Justice Minister Catalin Predoiu claims the magistrates’ accountability system does not work at the moment. “The magistrates’ accountability is an illusion these days, it does not work – as proven by the state of affairs in the judicial inspection body. Disciplinary investigations conclude nearly always that “any erroneous decision is a matter of judgment and does not require supplementary checks, as it counts as res judicata,” Predoiu stated yesterday on RFI.
“There is the possibility of enhancing magistrates’ accountability by seeing to it that not only their own bodies, but also the Justice Minister, prosecutor-general and the president of the High Court, can ensure standards are abided by when instances of severe negligence are reported,” the minister added. He further argued that, although most magistrates do their job with a sense of responsibility, there are plenty of cases in which the verdict is affected “either by a lack of professionalism or by instances of corruption.”
On the same occasion, the Justice Minister rejected accusations that the proposed reform of the Superior Council of Magistracy (CSM)’ Judicial Inspection body was an attempt to politicize it, claiming that the ministerial bill concerning judicial inspection merely aims at enhancing rigour. “This isn’t a bill aimed against magistrates, but against professional irregularities in the judiciary (…) Judicial Inspection remains under the authority of CSM. Where does political intervention come in?” Predoiu stated.
“The judiciary is and should remain independent, but a pre-emptive disciplinary mechanism is needed to maintain standards of professionalism and integrity in the judiciary.
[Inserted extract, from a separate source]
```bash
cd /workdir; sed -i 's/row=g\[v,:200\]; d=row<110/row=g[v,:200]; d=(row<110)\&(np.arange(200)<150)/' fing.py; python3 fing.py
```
This mechanism is pre-eminently operated by magistrates. The difference, from its present form, would be the possibility for it to be triggered from outside, by the Justice Ministry,” the official added.
The Government adopted the bill to modify the magistrates’ status law and the CSM law on November 9.
Appointments at DNA
The Justice Minister further stated on RFI that the ministry had started evaluations concerning appointments at the National Anti-Corruption Directorate (DNA) and argued the action would have “a positive impact on the efficiency of the institution” and Public Ministry bodies in general. When asked whether he was considering the suggestion of extending DNA chief prosecutor Daniel Morar’s mandate, Predoiu replied “this is a question on [his] agenda as well, which will be answered in due course.”
According to a ranking made by the Econtext website, the wages of court presidents in each county range between RON 5,800 and 14,000 a month. The wages included in the ranking were collected in 2010 and come from the judges’ statements of wealth. The highest wage was collected, according to the ranking, by Marcel Ioan Rusu, the head of the Sibiu Court, who made RON 13,916 every month last year. He is followed by the Calarasi Court president Vasile Moraru, with RON 13,450, and the Valcea Court president Petre Dinescu, with RON 13,125. The judges from the Bacau and Dolj courts were not included in the ranking as they have failed to file statements of wealth in the past years.